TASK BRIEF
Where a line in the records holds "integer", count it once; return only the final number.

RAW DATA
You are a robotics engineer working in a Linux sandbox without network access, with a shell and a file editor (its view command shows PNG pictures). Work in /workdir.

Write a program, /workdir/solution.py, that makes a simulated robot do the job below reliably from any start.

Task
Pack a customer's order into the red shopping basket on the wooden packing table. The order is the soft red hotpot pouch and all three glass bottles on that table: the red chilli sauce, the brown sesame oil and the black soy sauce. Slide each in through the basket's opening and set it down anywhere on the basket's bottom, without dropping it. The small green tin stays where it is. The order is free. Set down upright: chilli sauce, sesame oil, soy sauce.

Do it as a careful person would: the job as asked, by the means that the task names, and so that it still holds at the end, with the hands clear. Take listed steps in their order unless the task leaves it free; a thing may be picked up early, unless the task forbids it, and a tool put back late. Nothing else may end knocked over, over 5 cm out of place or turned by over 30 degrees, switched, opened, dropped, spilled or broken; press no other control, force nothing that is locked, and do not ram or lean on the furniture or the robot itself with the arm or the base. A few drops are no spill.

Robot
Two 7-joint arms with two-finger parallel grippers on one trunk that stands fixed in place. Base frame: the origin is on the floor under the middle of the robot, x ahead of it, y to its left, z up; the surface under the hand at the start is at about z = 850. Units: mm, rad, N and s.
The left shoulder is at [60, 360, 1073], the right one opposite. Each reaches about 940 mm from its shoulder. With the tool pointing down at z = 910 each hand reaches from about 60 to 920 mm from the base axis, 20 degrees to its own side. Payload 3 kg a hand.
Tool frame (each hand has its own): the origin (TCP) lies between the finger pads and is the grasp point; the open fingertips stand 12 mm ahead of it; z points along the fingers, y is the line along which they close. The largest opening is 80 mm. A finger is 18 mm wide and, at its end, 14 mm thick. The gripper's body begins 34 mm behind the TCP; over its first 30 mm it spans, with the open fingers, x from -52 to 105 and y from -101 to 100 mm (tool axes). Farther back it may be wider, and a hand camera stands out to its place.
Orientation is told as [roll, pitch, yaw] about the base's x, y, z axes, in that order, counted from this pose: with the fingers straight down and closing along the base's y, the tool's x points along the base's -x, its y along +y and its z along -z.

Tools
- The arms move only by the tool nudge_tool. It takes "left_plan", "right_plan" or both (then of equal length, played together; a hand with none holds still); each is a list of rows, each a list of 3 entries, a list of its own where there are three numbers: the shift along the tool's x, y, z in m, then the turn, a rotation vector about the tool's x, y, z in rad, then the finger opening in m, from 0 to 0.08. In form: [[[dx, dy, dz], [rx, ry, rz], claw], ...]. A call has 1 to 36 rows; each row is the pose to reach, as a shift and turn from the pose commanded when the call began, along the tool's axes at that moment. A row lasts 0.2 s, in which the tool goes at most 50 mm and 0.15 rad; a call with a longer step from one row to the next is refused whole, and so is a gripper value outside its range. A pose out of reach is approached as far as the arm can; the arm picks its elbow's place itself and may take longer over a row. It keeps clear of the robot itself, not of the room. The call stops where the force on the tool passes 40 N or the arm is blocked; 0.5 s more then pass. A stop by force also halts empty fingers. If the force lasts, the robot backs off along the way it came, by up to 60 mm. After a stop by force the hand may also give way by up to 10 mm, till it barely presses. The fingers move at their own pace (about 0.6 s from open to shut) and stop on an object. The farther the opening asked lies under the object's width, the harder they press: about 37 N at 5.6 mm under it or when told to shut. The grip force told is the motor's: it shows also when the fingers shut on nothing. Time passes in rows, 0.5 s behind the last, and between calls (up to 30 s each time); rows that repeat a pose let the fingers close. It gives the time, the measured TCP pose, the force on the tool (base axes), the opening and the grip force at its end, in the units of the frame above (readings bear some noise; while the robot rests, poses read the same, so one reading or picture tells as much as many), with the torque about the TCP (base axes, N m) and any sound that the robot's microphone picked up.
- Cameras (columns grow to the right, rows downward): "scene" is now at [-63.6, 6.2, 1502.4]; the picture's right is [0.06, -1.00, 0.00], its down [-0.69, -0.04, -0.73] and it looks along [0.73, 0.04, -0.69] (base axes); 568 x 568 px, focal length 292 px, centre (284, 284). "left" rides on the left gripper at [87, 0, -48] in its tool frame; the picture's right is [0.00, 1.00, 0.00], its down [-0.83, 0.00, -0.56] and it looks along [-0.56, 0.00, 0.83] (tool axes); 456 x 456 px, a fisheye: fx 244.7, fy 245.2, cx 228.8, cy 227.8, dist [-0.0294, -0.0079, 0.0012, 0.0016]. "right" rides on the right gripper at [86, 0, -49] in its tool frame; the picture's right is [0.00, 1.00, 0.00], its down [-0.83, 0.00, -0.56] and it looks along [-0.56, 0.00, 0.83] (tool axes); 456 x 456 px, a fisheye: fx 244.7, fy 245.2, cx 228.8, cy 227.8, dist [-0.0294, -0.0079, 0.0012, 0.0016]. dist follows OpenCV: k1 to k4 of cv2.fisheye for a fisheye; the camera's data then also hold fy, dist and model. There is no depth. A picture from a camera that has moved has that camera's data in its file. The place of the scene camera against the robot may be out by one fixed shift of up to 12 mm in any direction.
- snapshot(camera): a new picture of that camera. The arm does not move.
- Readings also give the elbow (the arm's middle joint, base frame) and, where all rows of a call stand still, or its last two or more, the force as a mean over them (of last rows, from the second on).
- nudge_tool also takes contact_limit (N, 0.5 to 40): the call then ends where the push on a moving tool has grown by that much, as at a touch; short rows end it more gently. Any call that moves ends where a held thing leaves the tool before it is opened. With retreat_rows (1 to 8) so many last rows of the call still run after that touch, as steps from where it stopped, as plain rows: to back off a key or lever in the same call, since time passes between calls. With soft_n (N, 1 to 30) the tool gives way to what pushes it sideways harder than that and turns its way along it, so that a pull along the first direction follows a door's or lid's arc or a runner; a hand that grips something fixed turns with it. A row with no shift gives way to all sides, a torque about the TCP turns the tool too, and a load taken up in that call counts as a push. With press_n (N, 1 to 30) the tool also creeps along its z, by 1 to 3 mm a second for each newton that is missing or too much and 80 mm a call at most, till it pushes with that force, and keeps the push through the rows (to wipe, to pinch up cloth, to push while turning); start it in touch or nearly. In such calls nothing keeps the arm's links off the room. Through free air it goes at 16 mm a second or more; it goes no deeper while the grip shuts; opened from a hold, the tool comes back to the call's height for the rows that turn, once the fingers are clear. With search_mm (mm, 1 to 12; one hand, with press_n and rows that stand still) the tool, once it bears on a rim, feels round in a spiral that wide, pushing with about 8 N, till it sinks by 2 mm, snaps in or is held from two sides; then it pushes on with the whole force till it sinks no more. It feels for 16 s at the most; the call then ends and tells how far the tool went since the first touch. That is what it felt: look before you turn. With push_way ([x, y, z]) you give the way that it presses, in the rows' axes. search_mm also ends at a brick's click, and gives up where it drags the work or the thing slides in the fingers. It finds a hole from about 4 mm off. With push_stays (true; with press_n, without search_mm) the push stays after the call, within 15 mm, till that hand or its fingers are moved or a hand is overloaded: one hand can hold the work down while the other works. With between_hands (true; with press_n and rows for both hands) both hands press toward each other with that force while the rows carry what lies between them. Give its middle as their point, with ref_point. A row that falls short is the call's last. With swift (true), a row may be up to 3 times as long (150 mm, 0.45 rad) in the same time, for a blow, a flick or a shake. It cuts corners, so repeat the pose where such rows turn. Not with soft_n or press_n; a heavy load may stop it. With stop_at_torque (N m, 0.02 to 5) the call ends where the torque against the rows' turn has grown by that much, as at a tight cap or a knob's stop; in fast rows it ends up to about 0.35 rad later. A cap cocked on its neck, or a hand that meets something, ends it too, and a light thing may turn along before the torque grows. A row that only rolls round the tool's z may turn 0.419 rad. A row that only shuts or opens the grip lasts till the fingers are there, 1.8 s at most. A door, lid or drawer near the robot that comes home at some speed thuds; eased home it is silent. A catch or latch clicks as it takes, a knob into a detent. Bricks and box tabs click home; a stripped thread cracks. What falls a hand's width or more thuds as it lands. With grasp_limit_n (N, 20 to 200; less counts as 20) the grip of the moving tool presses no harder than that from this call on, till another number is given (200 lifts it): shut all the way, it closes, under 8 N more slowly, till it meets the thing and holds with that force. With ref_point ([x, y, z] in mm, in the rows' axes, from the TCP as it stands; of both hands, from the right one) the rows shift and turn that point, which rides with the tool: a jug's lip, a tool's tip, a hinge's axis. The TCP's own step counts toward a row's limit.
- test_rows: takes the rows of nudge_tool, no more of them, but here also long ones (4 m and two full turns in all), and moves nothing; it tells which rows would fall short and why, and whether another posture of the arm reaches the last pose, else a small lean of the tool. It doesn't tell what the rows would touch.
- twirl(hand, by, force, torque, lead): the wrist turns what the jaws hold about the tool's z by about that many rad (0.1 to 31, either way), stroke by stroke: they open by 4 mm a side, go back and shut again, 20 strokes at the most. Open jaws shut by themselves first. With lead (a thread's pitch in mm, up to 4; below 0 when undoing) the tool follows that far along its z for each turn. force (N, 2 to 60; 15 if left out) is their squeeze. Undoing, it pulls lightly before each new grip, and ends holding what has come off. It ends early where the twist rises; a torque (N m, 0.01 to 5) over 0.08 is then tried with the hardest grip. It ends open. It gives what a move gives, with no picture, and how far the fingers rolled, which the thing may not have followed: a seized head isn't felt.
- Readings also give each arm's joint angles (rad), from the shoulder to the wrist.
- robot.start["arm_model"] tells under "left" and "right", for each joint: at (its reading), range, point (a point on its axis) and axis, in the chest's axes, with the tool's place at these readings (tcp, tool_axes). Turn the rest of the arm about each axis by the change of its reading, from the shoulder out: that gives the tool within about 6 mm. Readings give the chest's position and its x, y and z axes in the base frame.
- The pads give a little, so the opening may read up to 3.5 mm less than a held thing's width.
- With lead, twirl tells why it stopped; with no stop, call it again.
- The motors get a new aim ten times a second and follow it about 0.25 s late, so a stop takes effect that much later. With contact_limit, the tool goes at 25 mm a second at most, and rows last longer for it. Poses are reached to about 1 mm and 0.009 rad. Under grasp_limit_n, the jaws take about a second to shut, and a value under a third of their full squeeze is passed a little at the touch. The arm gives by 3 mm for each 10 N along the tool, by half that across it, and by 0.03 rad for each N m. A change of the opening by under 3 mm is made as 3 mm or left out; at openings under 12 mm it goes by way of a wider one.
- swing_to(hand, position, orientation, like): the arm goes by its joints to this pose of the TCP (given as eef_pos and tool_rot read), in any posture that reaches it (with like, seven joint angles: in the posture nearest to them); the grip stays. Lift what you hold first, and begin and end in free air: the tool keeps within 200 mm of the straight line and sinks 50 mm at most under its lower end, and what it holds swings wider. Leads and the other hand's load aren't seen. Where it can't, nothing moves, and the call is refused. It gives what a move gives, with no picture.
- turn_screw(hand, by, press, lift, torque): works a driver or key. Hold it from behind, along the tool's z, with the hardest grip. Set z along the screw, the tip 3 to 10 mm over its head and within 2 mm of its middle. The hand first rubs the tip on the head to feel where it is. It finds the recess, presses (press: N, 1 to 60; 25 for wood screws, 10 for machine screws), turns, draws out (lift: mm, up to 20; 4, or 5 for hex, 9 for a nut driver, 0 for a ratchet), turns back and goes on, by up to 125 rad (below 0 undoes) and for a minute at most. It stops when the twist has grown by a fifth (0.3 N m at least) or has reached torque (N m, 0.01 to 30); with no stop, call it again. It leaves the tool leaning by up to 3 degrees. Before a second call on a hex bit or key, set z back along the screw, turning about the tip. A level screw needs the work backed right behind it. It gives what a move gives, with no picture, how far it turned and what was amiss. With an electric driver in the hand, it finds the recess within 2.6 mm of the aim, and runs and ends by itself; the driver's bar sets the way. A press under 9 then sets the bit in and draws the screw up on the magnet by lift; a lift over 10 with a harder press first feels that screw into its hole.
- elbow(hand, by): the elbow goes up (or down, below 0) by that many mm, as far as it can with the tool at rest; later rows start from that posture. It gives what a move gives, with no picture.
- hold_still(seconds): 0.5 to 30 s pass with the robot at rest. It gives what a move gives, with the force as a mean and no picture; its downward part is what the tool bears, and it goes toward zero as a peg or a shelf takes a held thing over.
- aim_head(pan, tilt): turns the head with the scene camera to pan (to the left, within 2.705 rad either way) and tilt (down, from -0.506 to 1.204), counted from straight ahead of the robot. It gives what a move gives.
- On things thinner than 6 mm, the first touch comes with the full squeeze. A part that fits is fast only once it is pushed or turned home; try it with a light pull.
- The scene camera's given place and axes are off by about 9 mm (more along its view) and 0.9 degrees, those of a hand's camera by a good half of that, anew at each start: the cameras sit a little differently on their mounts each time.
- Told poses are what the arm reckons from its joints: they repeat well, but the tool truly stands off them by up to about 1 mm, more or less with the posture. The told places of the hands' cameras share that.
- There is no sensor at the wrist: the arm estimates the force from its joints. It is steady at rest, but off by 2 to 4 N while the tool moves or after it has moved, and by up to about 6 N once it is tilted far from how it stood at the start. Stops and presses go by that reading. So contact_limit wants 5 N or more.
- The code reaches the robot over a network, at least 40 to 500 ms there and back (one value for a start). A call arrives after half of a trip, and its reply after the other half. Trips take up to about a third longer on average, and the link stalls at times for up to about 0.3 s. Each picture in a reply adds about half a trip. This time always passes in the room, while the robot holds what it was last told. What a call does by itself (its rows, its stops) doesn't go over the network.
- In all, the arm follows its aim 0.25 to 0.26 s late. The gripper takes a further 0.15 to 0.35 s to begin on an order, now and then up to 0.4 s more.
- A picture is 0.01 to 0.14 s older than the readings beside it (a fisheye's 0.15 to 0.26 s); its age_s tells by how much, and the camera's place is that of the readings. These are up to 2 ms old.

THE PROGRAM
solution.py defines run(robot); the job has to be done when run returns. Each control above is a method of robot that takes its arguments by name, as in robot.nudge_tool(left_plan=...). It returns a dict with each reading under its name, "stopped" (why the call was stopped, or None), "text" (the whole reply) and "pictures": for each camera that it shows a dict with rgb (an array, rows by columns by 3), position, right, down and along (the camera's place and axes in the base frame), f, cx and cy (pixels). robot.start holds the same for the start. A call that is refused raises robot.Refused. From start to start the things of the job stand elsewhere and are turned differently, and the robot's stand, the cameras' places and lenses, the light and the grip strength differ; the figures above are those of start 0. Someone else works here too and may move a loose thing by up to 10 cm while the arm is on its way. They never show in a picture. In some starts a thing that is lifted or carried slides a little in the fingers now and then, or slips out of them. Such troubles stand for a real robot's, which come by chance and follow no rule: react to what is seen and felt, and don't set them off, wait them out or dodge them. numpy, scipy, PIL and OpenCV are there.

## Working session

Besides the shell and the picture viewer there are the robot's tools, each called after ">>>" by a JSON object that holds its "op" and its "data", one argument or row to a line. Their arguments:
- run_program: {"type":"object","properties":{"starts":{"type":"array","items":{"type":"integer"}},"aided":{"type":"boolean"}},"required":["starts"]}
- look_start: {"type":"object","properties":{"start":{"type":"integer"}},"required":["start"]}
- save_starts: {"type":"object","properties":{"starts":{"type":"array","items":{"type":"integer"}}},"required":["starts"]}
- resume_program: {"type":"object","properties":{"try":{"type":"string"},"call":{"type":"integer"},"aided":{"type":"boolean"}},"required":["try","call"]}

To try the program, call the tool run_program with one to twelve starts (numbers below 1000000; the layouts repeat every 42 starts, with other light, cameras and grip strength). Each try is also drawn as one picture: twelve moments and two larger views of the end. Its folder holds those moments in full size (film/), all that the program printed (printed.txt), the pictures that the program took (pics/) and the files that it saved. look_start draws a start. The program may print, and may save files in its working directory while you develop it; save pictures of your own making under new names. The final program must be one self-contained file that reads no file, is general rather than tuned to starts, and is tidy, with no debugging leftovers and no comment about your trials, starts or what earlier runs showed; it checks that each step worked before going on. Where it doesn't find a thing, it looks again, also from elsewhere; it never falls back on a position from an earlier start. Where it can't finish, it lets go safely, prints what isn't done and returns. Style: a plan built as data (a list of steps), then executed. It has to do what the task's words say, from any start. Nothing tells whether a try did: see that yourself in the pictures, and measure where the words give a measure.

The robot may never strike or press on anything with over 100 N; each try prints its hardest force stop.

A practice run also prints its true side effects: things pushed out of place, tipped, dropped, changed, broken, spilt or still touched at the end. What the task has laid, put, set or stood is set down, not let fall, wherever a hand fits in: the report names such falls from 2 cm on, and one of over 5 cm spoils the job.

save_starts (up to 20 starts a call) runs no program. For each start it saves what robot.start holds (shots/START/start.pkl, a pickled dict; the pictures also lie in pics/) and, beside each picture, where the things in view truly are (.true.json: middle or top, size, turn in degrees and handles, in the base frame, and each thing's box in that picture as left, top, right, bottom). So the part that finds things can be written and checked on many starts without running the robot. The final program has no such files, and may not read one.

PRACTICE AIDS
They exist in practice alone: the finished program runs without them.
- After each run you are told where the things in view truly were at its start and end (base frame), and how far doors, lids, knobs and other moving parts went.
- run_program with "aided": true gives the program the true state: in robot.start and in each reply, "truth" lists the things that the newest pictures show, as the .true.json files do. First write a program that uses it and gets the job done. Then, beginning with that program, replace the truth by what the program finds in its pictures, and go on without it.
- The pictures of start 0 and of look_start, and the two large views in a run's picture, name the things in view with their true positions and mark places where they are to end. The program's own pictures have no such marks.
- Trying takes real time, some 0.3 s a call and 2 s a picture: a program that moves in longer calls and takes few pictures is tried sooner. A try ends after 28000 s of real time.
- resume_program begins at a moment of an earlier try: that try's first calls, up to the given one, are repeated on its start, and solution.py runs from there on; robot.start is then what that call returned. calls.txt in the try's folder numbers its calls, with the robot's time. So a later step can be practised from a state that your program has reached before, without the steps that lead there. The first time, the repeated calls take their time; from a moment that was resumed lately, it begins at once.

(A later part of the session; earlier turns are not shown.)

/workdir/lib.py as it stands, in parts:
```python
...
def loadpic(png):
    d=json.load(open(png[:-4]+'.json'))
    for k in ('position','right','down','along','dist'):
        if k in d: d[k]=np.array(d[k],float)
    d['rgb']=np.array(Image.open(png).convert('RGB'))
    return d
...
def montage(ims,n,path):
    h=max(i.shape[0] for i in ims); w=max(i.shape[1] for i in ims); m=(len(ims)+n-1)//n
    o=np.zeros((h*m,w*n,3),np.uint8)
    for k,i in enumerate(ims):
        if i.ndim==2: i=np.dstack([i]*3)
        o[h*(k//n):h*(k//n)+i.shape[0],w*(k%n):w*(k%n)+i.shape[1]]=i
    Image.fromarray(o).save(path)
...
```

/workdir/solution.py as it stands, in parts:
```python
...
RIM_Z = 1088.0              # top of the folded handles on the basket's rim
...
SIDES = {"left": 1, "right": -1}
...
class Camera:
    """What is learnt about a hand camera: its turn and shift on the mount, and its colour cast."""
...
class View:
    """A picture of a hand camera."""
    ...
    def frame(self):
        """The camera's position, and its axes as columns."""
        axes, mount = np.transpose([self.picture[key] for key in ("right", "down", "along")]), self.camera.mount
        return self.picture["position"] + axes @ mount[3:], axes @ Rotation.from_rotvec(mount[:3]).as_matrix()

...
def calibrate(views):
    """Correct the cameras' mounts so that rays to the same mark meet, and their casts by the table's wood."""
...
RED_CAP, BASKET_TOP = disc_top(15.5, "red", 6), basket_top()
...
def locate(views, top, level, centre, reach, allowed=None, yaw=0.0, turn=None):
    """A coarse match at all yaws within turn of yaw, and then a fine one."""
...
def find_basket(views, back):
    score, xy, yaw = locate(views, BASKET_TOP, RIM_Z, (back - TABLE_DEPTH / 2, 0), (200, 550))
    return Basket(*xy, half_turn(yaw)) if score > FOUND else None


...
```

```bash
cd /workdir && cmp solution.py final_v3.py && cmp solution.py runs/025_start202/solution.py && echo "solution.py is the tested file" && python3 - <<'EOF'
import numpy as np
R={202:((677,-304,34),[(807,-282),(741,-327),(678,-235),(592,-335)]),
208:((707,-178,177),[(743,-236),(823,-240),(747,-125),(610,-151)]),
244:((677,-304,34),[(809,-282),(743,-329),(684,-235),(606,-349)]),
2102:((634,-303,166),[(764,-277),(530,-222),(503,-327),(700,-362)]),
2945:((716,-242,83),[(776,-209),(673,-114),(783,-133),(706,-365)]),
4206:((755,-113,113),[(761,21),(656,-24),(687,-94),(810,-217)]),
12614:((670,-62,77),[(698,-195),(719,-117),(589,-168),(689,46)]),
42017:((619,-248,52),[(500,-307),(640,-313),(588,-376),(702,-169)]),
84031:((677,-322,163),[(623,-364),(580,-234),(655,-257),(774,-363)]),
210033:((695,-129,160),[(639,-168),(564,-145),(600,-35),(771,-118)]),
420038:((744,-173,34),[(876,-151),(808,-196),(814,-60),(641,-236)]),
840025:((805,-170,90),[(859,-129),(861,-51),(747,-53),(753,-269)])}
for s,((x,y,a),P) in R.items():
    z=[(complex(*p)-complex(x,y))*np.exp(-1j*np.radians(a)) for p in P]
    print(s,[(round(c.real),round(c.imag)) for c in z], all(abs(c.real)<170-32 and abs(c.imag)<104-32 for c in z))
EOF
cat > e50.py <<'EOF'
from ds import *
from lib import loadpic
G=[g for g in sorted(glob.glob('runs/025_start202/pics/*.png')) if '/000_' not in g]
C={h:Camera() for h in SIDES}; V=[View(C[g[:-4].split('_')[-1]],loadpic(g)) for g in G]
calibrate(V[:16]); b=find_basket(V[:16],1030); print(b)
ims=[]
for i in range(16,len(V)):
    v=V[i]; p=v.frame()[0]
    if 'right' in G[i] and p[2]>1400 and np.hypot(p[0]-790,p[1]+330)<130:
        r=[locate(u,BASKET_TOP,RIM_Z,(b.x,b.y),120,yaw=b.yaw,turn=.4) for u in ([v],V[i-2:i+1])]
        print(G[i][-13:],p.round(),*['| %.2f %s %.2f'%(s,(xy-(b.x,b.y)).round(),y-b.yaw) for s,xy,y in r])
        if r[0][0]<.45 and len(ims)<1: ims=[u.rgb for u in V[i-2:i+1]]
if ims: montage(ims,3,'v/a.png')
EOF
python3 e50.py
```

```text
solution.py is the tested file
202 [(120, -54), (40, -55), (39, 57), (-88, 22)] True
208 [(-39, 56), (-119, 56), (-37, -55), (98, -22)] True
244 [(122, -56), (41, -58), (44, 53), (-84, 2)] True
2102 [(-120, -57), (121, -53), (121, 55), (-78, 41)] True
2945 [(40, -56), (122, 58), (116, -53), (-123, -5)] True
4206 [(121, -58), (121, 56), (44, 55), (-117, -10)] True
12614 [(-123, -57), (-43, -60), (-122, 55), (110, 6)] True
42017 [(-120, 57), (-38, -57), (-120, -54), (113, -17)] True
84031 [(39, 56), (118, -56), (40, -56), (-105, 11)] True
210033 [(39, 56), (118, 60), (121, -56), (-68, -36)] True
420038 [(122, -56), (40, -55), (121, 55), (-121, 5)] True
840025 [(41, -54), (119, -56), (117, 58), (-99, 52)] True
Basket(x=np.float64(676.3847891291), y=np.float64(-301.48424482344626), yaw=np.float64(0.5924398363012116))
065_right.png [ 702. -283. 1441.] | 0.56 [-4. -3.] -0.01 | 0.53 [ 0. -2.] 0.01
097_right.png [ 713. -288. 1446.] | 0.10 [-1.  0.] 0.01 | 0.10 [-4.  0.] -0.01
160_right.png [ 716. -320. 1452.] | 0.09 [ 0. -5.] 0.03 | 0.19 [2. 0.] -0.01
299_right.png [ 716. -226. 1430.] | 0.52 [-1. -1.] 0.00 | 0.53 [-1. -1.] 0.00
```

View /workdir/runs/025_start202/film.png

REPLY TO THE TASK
4